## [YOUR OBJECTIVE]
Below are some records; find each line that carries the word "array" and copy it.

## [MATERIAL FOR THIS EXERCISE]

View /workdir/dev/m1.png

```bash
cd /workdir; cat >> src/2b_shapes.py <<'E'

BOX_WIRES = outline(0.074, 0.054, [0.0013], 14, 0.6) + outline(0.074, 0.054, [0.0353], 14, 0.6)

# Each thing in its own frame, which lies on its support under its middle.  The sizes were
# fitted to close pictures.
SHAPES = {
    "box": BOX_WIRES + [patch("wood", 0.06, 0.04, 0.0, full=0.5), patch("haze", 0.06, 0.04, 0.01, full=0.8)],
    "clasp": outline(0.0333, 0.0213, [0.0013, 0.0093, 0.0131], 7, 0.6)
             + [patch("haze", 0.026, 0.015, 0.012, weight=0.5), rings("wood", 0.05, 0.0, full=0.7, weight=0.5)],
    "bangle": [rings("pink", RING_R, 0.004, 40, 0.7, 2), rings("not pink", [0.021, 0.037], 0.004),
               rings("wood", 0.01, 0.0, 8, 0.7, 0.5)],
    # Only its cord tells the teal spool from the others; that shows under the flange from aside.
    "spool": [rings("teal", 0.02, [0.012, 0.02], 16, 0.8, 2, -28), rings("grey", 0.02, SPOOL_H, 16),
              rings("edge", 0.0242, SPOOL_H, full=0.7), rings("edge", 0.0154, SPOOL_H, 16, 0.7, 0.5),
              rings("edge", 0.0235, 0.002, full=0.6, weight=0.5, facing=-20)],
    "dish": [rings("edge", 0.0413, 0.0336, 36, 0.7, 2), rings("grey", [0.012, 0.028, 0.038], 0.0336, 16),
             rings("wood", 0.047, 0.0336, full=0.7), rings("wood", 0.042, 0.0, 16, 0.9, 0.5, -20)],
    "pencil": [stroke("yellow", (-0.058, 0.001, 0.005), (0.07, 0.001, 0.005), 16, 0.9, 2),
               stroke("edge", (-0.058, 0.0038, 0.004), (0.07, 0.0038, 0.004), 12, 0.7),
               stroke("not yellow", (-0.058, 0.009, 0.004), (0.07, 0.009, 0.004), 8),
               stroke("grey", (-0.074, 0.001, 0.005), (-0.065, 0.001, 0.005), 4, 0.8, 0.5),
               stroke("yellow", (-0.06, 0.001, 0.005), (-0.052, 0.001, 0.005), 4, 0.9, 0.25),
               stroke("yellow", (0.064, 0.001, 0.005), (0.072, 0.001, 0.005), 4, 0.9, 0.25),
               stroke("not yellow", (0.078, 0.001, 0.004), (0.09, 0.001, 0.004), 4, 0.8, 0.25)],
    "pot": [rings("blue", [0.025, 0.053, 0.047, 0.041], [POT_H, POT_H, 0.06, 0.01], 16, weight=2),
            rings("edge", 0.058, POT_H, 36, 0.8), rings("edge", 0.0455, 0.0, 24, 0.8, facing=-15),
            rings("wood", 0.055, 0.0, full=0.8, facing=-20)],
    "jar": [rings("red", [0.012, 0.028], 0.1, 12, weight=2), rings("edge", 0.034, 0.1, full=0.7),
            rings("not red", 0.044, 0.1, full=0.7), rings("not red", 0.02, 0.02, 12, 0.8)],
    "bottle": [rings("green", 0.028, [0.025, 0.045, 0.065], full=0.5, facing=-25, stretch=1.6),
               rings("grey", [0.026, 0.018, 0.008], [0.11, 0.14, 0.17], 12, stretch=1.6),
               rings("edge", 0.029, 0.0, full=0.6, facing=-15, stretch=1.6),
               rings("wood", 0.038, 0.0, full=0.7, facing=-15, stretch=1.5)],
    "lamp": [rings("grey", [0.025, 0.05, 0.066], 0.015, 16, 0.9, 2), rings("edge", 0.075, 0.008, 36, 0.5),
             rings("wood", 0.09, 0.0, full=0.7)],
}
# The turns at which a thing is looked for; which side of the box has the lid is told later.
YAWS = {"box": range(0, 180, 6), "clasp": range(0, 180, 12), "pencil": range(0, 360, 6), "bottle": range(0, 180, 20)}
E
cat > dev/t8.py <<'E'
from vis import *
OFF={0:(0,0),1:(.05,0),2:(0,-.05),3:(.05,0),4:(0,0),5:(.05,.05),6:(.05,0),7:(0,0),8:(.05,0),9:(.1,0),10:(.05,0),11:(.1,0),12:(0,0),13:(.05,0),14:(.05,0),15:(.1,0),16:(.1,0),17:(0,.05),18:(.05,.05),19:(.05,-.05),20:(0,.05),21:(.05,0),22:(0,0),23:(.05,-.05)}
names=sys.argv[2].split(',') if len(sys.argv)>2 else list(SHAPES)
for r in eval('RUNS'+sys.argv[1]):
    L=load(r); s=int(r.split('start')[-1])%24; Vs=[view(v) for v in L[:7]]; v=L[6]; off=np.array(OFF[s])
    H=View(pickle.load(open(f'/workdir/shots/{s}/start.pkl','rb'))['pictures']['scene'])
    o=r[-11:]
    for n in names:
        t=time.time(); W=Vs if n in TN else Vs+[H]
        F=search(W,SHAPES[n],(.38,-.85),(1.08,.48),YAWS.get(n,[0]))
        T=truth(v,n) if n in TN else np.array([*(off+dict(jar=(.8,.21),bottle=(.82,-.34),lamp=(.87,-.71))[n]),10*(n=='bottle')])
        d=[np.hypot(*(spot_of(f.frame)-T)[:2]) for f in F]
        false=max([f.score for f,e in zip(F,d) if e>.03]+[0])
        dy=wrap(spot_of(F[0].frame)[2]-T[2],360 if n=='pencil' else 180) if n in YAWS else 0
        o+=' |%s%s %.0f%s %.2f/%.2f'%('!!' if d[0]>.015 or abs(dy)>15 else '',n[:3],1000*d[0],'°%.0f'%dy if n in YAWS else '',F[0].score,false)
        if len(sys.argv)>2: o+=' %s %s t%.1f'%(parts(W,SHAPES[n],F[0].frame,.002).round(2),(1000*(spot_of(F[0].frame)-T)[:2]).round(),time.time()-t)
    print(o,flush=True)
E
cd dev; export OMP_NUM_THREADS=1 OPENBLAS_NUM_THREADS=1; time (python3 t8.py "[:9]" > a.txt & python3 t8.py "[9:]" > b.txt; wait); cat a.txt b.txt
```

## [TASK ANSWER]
    L=load(r); s=int(r.split('start')[-1])%24; Vs=[view(v) for v in L[:7]]; v=L[6]; off=np.array(OFF[s])
        T=truth(v,n) if n in TN else np.array([*(off+dict(jar=(.8,.21),bottle=(.82,-.34),lamp=(.87,-.71))[n]),10*(n=='bottle')])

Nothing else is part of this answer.